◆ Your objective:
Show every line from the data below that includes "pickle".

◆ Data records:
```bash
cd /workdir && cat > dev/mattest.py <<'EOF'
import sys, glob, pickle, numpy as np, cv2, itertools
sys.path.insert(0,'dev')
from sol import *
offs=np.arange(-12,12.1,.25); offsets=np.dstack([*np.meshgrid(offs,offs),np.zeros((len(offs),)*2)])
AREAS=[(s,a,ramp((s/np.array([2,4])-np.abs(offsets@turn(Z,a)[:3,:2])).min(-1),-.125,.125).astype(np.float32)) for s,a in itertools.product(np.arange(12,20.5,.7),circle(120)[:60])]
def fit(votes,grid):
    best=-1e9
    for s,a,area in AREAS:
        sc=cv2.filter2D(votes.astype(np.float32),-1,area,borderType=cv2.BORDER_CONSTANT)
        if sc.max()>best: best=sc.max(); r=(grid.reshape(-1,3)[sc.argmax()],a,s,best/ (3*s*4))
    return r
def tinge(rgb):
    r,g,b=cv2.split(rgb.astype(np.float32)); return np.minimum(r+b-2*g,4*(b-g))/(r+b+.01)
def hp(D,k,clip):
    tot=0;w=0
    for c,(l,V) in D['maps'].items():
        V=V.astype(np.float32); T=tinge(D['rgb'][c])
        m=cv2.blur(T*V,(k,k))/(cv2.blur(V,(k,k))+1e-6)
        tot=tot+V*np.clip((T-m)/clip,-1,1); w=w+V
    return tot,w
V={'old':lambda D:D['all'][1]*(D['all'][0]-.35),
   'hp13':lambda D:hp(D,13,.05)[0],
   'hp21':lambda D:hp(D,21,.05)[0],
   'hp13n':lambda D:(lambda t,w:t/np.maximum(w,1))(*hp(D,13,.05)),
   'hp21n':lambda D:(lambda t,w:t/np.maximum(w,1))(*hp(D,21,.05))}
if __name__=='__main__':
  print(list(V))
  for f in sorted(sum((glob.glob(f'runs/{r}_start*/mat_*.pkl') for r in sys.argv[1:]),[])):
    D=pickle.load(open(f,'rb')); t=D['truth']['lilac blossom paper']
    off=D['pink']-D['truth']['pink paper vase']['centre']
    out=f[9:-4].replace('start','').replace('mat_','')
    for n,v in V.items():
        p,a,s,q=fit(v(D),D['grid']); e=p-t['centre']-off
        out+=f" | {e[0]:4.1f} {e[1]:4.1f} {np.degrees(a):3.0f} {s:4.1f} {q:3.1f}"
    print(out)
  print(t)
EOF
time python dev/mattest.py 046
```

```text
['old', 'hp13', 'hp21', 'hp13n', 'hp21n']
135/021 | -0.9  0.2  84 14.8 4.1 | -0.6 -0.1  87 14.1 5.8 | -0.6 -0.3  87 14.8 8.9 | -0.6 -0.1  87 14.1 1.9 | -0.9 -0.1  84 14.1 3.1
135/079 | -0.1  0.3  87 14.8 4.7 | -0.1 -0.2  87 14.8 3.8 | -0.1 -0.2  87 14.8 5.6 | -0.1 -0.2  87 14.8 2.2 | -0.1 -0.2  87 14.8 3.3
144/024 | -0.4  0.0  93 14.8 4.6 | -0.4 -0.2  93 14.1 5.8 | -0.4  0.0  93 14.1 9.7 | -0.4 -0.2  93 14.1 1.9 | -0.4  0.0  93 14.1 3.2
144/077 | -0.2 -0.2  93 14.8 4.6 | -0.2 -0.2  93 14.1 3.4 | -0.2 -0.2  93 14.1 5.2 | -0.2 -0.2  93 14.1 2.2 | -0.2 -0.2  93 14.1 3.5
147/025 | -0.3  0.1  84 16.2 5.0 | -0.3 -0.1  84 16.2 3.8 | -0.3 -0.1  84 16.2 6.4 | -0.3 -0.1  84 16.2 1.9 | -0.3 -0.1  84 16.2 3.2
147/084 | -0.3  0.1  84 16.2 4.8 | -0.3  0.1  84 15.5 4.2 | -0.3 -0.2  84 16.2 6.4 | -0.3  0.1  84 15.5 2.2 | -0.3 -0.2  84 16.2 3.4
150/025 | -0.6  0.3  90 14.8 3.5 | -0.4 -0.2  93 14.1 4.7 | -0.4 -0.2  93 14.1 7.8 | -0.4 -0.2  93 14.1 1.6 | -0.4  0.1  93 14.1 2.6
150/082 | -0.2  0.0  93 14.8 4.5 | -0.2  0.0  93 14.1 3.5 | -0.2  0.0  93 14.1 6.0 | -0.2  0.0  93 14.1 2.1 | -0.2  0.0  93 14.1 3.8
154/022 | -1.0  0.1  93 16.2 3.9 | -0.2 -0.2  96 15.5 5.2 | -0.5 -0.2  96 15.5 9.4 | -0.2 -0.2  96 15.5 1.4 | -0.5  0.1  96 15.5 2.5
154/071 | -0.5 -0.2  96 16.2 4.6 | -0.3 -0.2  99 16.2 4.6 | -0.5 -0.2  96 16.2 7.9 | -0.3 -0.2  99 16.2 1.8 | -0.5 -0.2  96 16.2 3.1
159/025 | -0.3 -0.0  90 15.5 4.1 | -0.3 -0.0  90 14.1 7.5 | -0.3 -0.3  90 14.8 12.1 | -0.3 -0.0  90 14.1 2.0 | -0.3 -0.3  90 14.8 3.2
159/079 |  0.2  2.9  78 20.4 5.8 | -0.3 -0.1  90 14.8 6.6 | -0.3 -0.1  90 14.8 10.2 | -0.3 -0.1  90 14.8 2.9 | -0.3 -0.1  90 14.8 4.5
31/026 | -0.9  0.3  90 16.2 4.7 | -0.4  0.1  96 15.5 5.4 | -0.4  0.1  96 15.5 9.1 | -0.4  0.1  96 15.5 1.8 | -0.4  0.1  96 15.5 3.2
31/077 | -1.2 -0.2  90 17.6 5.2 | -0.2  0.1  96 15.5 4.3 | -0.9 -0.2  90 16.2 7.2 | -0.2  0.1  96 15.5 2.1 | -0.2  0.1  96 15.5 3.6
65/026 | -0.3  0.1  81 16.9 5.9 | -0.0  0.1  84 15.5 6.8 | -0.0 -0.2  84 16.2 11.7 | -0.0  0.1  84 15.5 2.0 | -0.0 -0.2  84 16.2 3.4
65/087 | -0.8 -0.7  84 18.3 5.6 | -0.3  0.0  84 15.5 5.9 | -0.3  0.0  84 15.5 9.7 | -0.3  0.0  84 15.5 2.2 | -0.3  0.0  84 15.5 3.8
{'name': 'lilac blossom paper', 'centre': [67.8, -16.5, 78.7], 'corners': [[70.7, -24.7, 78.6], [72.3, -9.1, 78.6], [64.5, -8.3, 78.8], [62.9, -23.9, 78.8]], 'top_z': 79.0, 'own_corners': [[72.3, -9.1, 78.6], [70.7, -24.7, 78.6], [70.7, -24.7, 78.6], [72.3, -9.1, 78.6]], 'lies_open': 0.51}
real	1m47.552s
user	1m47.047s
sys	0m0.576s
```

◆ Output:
import sys, glob, pickle, numpy as np, cv2, itertools
    D=pickle.load(open(f,'rb')); t=D['truth']['lilac blossom paper']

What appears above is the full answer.